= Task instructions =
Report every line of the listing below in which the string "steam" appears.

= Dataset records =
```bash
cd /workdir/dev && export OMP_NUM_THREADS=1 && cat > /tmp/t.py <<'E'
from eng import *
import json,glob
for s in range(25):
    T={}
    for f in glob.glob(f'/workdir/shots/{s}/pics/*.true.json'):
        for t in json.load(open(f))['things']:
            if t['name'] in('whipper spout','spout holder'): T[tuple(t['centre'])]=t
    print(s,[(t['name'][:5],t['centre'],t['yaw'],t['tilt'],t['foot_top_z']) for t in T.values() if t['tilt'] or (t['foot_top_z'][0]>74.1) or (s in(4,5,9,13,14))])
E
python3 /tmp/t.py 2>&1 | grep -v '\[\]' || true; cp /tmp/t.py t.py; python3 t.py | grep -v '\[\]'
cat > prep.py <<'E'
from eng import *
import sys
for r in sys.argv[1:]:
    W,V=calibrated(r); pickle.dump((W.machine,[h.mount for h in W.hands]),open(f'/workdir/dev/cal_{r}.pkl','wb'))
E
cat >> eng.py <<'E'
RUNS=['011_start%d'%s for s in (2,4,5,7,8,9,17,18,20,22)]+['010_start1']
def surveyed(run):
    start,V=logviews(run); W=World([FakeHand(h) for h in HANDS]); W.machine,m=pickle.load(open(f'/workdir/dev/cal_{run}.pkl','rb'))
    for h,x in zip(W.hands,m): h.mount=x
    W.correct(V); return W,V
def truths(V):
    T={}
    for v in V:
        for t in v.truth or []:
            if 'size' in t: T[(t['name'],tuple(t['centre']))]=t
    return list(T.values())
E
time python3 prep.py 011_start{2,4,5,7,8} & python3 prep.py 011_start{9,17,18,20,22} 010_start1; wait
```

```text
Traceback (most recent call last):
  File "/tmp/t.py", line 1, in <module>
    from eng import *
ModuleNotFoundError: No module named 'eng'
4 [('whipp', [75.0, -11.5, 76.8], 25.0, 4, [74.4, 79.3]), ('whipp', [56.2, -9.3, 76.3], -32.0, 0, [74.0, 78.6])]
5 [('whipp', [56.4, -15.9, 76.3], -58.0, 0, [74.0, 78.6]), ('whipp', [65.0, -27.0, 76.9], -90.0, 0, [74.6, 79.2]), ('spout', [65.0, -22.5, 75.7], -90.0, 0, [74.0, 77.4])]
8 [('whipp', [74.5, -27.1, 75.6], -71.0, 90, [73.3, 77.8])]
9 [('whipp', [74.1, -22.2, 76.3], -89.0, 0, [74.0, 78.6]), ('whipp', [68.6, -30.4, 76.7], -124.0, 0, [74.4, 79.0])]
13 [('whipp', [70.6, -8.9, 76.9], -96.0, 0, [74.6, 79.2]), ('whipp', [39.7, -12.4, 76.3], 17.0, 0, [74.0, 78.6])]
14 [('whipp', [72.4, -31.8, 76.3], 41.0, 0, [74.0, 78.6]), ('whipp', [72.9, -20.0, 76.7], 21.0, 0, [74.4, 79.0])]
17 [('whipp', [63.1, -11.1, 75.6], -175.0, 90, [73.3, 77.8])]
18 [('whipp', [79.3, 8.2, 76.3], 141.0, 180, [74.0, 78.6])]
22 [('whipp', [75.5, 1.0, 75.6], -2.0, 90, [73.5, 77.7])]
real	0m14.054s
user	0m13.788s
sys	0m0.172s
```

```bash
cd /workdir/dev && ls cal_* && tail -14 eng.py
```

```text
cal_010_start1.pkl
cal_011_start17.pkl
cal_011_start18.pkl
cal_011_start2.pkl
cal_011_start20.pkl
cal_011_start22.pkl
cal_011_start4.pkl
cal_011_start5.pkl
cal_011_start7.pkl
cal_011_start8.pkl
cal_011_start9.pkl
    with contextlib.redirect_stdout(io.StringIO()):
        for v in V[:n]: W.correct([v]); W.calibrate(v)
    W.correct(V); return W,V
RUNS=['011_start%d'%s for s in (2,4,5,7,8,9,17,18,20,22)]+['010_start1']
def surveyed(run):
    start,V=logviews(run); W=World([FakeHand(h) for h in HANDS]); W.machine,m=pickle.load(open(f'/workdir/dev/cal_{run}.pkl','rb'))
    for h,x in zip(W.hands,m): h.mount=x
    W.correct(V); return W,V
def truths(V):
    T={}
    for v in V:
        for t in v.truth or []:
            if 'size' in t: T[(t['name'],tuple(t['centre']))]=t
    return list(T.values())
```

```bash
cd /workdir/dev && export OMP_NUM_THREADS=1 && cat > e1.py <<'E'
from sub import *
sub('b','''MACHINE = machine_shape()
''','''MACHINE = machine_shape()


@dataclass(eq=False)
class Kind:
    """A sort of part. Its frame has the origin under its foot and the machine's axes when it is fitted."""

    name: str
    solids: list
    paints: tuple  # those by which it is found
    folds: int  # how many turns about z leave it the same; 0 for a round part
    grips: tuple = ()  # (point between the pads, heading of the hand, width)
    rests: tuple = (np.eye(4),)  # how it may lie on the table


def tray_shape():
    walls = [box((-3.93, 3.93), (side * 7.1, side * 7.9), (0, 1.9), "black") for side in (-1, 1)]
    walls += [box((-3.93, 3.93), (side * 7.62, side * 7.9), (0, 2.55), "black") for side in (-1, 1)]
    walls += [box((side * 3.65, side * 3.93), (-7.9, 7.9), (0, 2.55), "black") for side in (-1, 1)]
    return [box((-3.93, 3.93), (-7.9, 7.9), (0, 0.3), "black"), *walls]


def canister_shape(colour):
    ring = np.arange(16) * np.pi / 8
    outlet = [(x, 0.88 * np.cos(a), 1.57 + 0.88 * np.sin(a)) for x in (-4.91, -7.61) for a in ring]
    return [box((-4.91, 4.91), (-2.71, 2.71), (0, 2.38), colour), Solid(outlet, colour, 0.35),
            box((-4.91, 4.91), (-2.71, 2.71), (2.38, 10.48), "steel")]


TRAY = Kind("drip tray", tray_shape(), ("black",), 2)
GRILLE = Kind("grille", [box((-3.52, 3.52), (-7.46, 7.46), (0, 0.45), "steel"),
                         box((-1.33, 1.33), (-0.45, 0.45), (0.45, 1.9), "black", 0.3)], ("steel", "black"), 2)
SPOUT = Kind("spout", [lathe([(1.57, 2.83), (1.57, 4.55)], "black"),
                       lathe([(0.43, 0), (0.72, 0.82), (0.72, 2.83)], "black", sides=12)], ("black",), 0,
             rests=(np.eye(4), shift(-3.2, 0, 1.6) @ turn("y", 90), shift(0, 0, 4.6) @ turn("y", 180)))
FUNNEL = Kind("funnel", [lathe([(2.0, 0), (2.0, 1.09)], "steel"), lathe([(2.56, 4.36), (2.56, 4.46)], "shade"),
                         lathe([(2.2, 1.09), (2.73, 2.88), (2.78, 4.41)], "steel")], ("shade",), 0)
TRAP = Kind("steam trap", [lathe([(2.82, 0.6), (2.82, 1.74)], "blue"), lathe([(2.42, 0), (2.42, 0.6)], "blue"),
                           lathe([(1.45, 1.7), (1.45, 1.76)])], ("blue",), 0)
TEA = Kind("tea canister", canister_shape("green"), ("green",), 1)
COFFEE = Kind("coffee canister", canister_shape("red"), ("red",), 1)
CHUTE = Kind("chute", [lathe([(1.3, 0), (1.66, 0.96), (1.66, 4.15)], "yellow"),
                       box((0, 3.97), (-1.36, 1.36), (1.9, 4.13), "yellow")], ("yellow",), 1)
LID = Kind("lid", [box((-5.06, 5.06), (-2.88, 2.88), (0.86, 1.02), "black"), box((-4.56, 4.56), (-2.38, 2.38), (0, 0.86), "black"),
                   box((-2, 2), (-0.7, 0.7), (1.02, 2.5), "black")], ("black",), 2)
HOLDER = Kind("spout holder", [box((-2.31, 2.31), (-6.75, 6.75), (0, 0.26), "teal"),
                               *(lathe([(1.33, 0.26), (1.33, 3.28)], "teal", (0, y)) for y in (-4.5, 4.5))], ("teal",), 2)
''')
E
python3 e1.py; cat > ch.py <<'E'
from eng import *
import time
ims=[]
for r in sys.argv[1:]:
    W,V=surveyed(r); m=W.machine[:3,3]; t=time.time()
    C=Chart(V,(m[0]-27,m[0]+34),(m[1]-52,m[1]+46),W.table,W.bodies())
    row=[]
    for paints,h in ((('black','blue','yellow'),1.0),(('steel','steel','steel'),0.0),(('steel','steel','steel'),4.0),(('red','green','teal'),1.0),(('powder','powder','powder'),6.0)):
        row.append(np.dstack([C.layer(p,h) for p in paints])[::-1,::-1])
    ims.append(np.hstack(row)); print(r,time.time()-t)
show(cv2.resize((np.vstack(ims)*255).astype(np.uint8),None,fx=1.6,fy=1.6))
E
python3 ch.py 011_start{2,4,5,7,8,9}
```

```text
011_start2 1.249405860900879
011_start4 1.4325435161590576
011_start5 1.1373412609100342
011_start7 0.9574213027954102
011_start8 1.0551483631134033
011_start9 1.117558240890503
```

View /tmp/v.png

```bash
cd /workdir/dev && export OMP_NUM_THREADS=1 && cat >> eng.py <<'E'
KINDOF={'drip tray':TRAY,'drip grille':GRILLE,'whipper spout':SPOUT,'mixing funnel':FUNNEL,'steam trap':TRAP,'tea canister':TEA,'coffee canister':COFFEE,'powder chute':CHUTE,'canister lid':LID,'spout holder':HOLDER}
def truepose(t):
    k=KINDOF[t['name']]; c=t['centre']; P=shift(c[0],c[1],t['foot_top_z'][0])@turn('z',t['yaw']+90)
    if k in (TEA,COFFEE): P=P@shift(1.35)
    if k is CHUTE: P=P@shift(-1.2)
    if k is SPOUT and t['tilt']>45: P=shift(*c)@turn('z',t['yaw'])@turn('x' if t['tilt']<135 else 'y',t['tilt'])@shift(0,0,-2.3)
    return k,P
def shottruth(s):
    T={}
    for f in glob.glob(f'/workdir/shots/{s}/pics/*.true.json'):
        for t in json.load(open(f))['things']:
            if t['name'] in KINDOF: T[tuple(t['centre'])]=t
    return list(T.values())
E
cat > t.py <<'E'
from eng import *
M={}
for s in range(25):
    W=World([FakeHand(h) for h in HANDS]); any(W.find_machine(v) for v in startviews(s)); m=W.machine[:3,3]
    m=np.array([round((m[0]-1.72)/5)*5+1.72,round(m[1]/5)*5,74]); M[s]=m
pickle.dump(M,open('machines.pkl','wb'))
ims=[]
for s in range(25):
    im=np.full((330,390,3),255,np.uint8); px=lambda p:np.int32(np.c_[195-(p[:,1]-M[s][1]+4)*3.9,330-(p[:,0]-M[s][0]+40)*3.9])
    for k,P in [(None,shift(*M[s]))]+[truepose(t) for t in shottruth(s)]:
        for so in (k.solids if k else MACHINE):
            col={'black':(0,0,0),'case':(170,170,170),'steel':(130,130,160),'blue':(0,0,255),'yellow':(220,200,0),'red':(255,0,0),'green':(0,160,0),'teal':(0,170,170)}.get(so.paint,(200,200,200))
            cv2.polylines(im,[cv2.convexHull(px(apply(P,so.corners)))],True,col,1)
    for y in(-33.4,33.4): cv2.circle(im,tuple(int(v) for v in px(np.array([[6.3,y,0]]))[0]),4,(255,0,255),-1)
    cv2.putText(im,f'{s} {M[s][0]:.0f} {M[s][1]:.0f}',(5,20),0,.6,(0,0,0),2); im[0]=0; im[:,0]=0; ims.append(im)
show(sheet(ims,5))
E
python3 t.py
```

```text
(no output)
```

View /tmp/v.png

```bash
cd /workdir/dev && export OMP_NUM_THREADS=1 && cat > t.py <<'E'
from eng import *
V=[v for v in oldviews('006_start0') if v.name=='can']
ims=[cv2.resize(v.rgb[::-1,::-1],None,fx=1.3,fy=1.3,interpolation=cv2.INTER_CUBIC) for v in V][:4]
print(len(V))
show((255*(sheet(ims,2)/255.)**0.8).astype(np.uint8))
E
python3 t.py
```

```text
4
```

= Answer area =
TRAP = Kind("steam trap", [lathe([(2.82, 0.6), (2.82, 1.74)], "blue"), lathe([(2.42, 0), (2.42, 0.6)], "blue"),
KINDOF={'drip tray':TRAY,'drip grille':GRILLE,'whipper spout':SPOUT,'mixing funnel':FUNNEL,'steam trap':TRAP,'tea canister':TEA,'coffee canister':COFFEE,'powder chute':CHUTE,'canister lid':LID,'spout holder':HOLDER}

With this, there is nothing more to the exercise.